To purify a GST-tagged fusion protein by affinity chromatography, the ligand used is glutathione (option D). This is because GST (glutathione S-transferase) is commonly used as a fusion tag in recombinant protein expression systems, and it has a high affinity for glutathione.

Explanation:

Affinity chromatography is a powerful technique used to purify proteins based on their specific binding interactions with ligands immobilized on a solid support. In the case of GST-tagged fusion proteins, the GST tag can be exploited for purification using a glutathione-based affinity chromatography method.

Glutathione:
Glutathione is a tripeptide composed of glutamate, cysteine, and glycine. The GST tag consists of the GST protein, which has a high affinity for glutathione. The binding interaction between glutathione and the GST tag is stable and specific, allowing for effective purification of GST-tagged fusion proteins.

Procedure:
The purification process involves the following steps:

1. Immobilization: Glutathione is covalently attached to a solid support, such as a chromatography resin or a column matrix. This immobilized glutathione will serve as the ligand for affinity chromatography.

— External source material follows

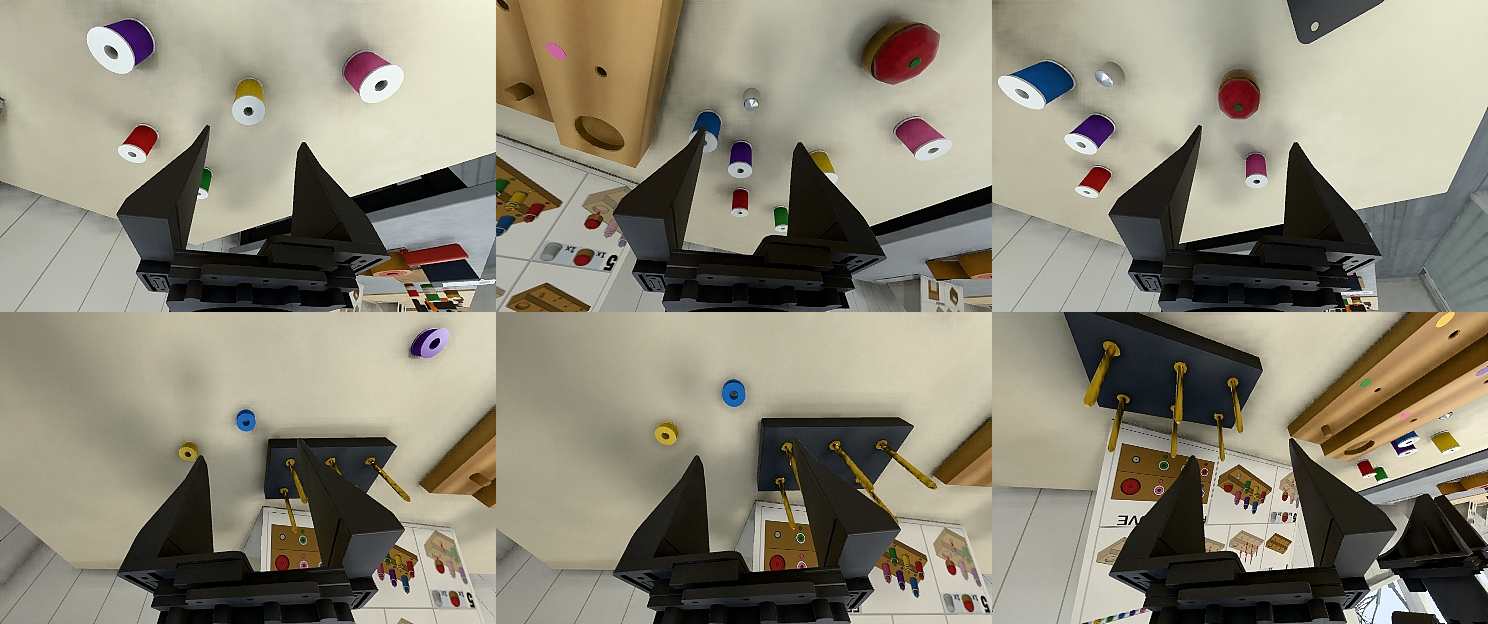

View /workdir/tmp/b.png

2. Sample loading: The sample containing the GST-tagged fusion protein is applied to the column or resin containing the immobilized glutathione.

3. Binding: The GST tag binds specifically and tightly to the immobilized glutathione through the formation of a stable complex.

4. Washing: Non-specifically bound proteins and contaminants are washed away using a buffer solution. The GST-tagged fusion protein remains tightly bound to the glutathione ligand.

5. Elution: The GST-tagged fusion protein is then eluted from the column or resin by adding a solution containing excess free glutathione. The high concentration of free glutathione competes with the immobilized glutathione, disrupting the binding interaction and releasing the purified protein.

6. Collection: The eluted protein is collected and can be further analyzed or used for downstream applications.

Conclusion:
In conclusion, the ligand used in affinity chromatography to purify a GST-tagged fusion protein is glutathione. The strong and specific binding between glutathione and the GST tag allows for efficient purification of the fusion protein from a complex mixture of proteins.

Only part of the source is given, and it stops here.